Nosso olhar está impregnado de preconceitos. Uma das miopias que carregamos é considerar criança ignorante. Nós, adultos, sabemos; as crianças não sabem.

O educador e cientista Glenn Doman se colocou a pergunta: em que fase da vida aprendemos as coisas mais importantes que sabemos?

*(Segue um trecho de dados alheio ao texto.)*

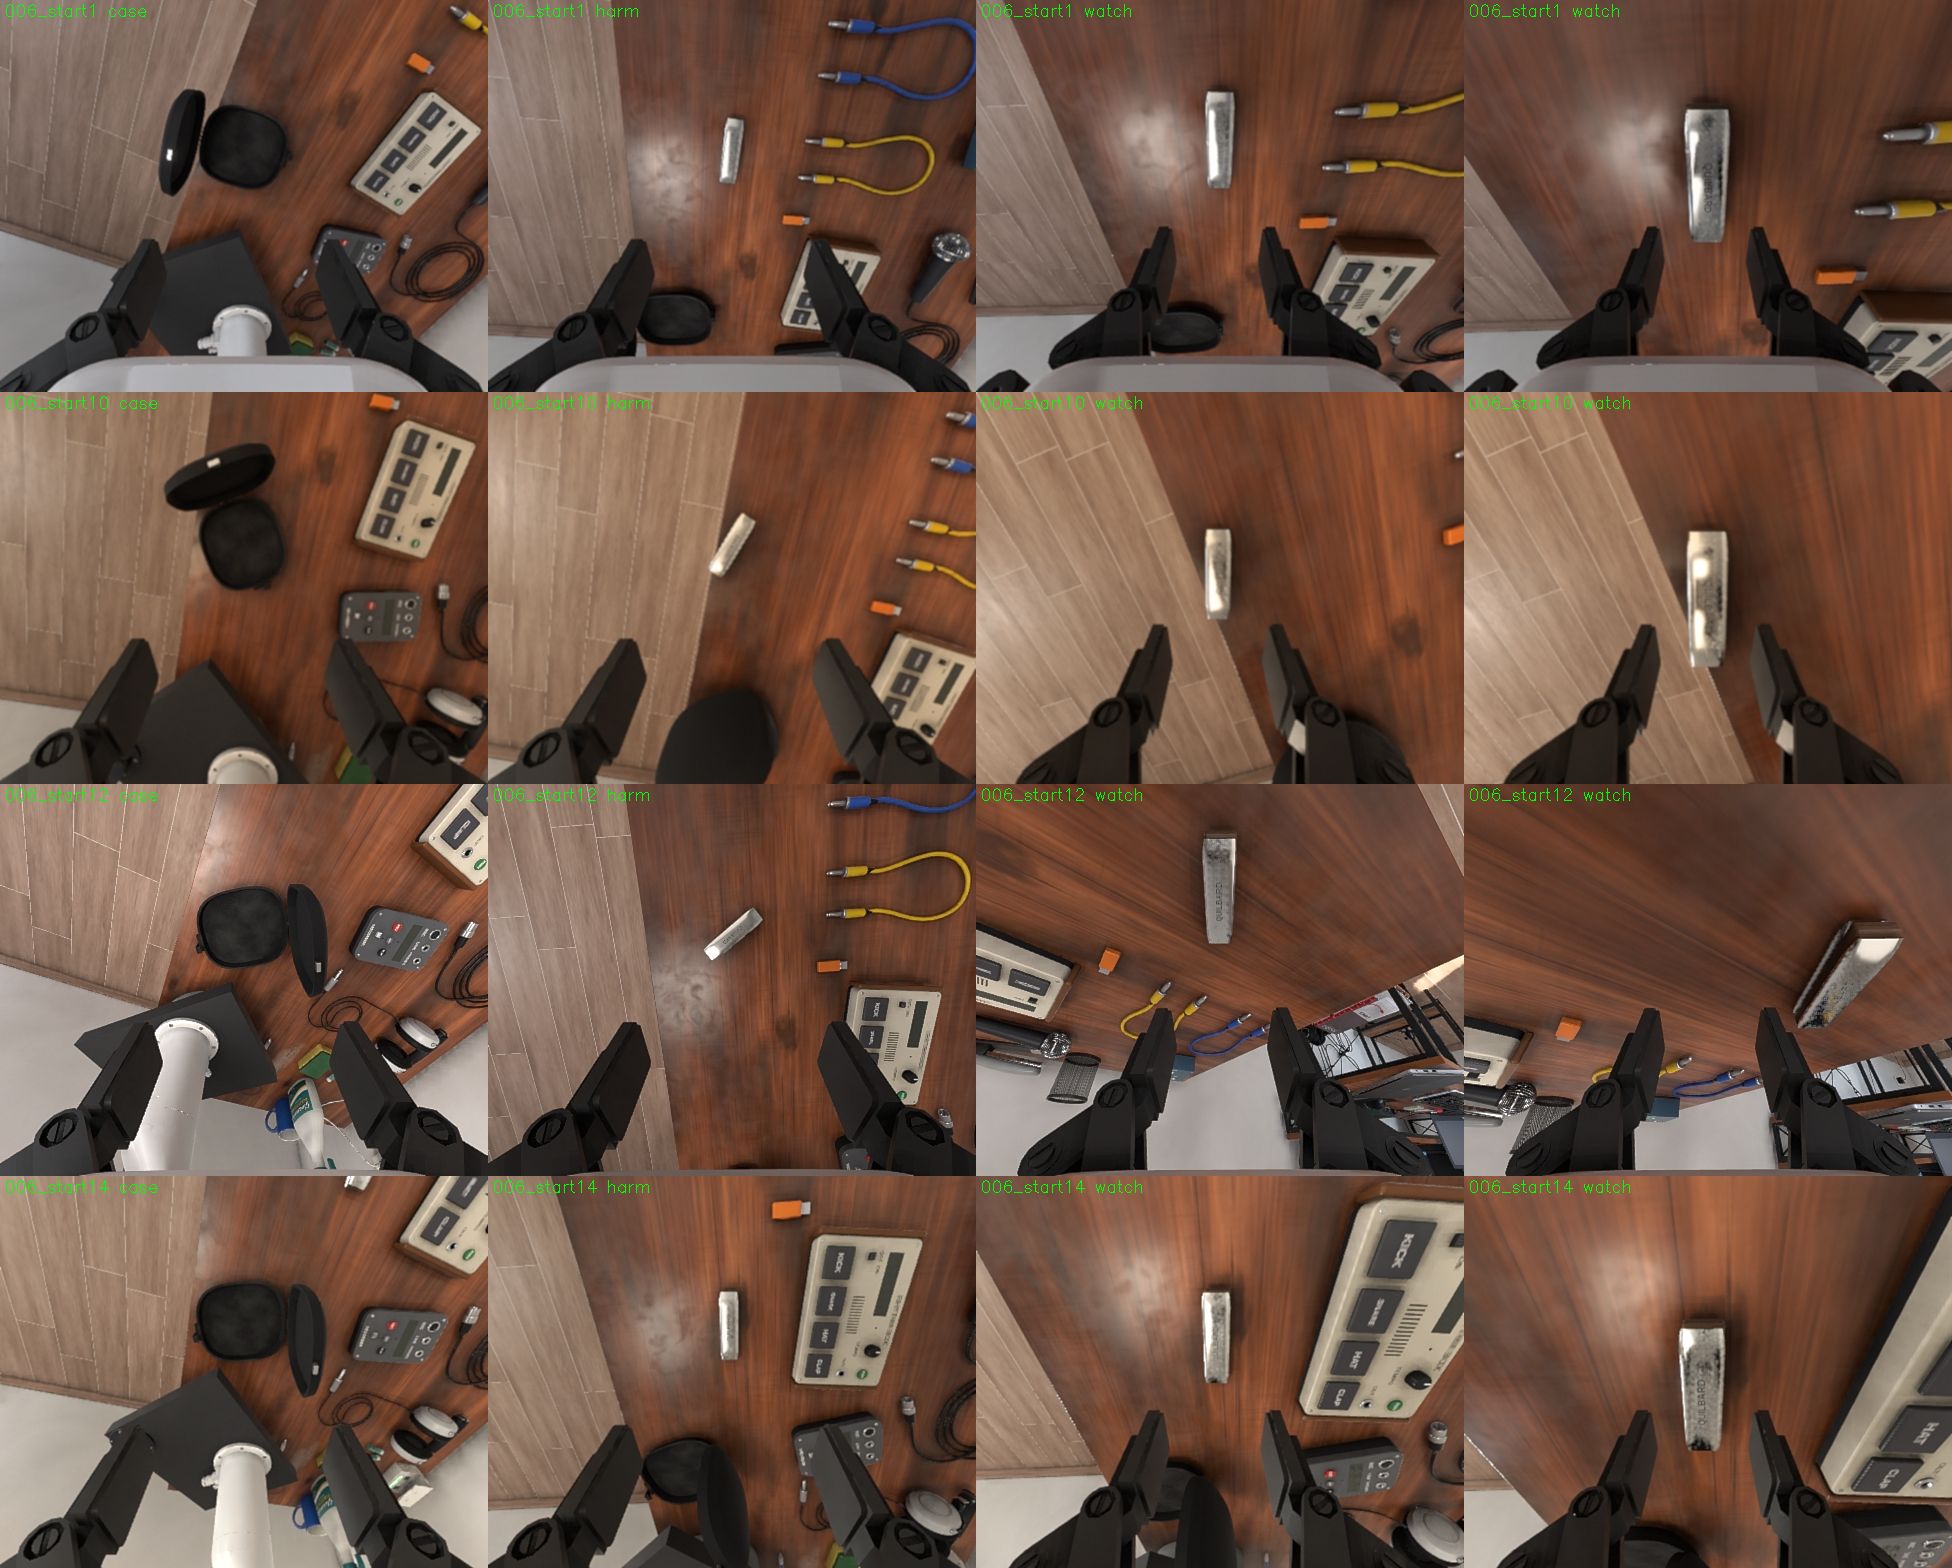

As coisas mais importantes que todos sabemos é falar, andar, movimentar- se, distinguir olfatos, cores, fatores que representam perigo, diferentes sabores etc. Quando aprendemos isso? Ora, 90% de tudo que é importante para fazer de nós seres humanos, aprendemos entre zero e seis anos, período que Doman considera “a idade do gênio”.

Ocorre que a educação não investe nessa idade. Nascemos com 86 bilhões de neurônios em nosso cérebro. As sinapses, as conexões cerebrais, se dão de maneira acelerada nos primeiros anos da vida.

Glenn Doman tratou crianças com deformações esqueléticas incorrigíveis, porém de cérebro sadio. Hoje são adultos que falam diversos idiomas, dominam música, computação etc. São pessoas felizes, com boa autoestima. Ao conhecer no Japão um professor que adotou o método dele, foi recebido por uma orquestra de crianças; todas tocavam violino. A mais velha tinha quatro anos...

Ele ensina em seus livros como se faz uma criança, de três ou quatro anos, aprender um instrumento musical ou se autoalfabetizar sem curso específico de alfabetização. Isso foi testado na minha família e deu certo. Tenho um sobrinho-neto alfabetizado através de fichas. A mãe lia para ele histórias infantis e, em seguida, fazia fichas de palavras e as repetia. De repente, o menino começou a ler antes de ir para a escola.

Se me perguntassem: para o Brasil dar certo, que reformas precisariam ser feitas? Eu diria: uma objetiva, e outra subjetiva. A objetiva é a reforma agrária. Brasil e Argentina são os únicos países das três Américas que nunca passaram por uma reforma agrária. O detalhe é que somos o único país das Américas com área cultivável de 600 milhões de hectares, e com enorme potencial de produção extrativa, como é o caso da Amazônia. No Continente, nenhum outro país se iguala ao nosso em possibilidade produtiva.

A reforma subjetiva seria a da educação. Todo o potencial da nossa vida depende da educação recebida. A educação no Brasil nunca foi suficientemente valorizada. E sofreu um trauma durante a ditadura militar, ao adotar o método usamericano de não qualificação dos conteúdos, e sim de quantificação.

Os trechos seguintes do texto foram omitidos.